Military restraint is desirable on strategic grounds, but it is also
essential to freeing U.S. statecraft to pursue what matters most. The
priorities that Biden identified when he came into office—delivering
prosperity for ordinary Americans and tackling climate change and
pandemics—remain just as important today, and the war has made them
even harder to address. Russia’s war and Western sanctions risk
triggering a global recession or contributing to a period of
stagflation. A downward economic spiral could even accompany a downward
security spiral; countries could divide into economic blocs for fear
that geopolitical contingencies may one day suddenly force them to join
one grouping or another.
The United States should act to arrest deglobalization, which would
depress growth and innovation and inhibit climate cooperation. Rather
than succumb to a cold war framework, it should remain economically
engaged with China and respect the sovereign choices of countries in the
developing world to abstain from sanctions on Russia and otherwise opt
for nonalignment. As surging prices compound the effects of the
pandemic, the United States should rally its European and Asian partners
to provide funds and technology to build renewable energy capacity in
developing countries. Climate change is perhaps the biggest threat to
the American people. If it remains a sideshow in national security
policy by the end of Biden’s tenure, then his foreign policy will have
failed, no matter how well he handles the war in Ukraine.
THE PRICE OF PRIMACY
Among the priorities of the twenty-first-century United States should
not be relations with Iran. Nevertheless, the country may soon vault to
the top of the president’s agenda. Negotiators are currently trying to
resurrect the agreement to prevent Iran from developing nuclear weapons.

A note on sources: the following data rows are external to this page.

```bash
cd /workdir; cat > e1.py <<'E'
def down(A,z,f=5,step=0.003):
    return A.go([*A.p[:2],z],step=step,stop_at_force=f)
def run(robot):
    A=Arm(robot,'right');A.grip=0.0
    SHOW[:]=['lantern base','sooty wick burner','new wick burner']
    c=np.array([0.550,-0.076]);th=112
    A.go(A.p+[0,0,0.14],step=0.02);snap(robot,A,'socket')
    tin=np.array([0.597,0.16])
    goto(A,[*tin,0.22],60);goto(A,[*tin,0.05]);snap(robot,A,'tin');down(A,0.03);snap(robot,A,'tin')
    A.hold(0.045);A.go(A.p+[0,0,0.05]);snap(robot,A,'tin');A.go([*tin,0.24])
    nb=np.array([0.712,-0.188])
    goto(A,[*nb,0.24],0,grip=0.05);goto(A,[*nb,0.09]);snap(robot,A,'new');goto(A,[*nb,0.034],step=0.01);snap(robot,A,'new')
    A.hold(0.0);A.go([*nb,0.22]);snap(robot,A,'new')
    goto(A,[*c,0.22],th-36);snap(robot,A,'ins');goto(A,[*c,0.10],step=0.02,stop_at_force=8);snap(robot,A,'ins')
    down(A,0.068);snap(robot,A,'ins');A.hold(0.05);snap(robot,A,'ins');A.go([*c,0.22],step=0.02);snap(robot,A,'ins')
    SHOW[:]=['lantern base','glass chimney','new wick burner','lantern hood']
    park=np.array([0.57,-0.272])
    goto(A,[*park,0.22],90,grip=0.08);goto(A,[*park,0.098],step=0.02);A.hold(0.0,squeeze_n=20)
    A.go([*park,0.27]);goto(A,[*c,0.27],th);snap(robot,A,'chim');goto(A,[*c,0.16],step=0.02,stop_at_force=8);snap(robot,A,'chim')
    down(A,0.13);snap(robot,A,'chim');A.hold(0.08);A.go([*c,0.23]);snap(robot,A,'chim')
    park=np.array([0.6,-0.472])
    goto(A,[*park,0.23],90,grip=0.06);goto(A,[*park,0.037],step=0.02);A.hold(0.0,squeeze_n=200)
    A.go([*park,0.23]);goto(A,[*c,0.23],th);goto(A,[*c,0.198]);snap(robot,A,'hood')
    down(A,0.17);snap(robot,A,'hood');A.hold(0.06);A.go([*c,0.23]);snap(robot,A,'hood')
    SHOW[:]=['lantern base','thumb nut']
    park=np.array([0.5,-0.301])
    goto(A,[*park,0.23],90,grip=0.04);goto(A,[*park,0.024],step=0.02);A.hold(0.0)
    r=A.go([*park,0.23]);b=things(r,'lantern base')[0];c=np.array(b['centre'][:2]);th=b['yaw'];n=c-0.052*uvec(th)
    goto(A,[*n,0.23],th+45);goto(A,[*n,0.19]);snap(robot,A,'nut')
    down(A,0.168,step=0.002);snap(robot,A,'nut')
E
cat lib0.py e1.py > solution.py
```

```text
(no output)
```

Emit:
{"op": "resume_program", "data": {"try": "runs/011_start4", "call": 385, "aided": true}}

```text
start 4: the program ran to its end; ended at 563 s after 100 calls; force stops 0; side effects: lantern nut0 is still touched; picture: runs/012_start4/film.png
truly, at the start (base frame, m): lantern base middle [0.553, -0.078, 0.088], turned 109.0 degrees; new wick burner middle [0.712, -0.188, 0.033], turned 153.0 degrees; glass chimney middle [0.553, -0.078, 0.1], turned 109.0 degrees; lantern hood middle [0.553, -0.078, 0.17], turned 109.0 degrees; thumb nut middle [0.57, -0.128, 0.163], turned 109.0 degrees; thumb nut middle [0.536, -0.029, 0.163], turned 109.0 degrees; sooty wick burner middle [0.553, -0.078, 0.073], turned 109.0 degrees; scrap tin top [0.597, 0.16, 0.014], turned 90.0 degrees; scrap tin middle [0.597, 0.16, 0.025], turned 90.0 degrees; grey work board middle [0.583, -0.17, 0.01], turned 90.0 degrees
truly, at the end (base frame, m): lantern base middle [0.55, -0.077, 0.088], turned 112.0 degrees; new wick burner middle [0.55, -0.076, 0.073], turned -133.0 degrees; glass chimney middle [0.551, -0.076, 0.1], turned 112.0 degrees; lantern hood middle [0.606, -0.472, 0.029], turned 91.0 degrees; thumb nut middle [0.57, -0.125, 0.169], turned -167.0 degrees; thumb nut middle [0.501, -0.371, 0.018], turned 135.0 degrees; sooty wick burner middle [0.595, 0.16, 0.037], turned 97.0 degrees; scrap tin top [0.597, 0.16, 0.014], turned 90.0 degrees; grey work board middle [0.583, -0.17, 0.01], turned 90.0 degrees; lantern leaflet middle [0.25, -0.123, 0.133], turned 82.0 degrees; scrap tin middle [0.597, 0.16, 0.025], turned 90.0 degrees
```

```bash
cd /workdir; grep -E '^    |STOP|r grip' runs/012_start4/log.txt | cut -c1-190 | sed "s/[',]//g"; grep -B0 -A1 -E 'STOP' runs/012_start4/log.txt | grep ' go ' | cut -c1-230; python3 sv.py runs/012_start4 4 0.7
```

If those talks break down, the Biden administration will have to decide
whether to support a military strike on Iran, even though it will
likely regard the country as a negligible concern and a distraction from
Ukraine. But even Ukraine is a distraction from what the administration
had hoped to focus on: competition with China, not to mention rescuing
American democracy, mitigating a pandemic, and preserving a habitable
planet. Such cacophony is the predictable result of the quest for global
military primacy—not
control over world events but the forfeiture of self-control. The
problem will get ever worse as the unipolar moment continues to recede.
A new cold war promises clarity of purpose. In reality, it would impose
enormous costs and generate unnecessary risks. It would not, moreover,
make other priorities go away; it would more likely exacerbate the
United States’ domestic travails and stifle urgent international
cooperation. After 9/11, the United States allowed itself to become
consumed by fears of the enemy. After Ukraine, the Biden administration
should let nothing keep it from advancing the best interests of
Americans.
STEPHEN WERTHEIM is Senior Fellow in the American Statecraft Program at
the Carnegie Endowment for International Peace and Visiting Faculty
Fellow at the Center for Global Legal Challenges at Yale Law School. He
is the author of Tomorrow, the World: The Birth of U.S. Global Supremacy.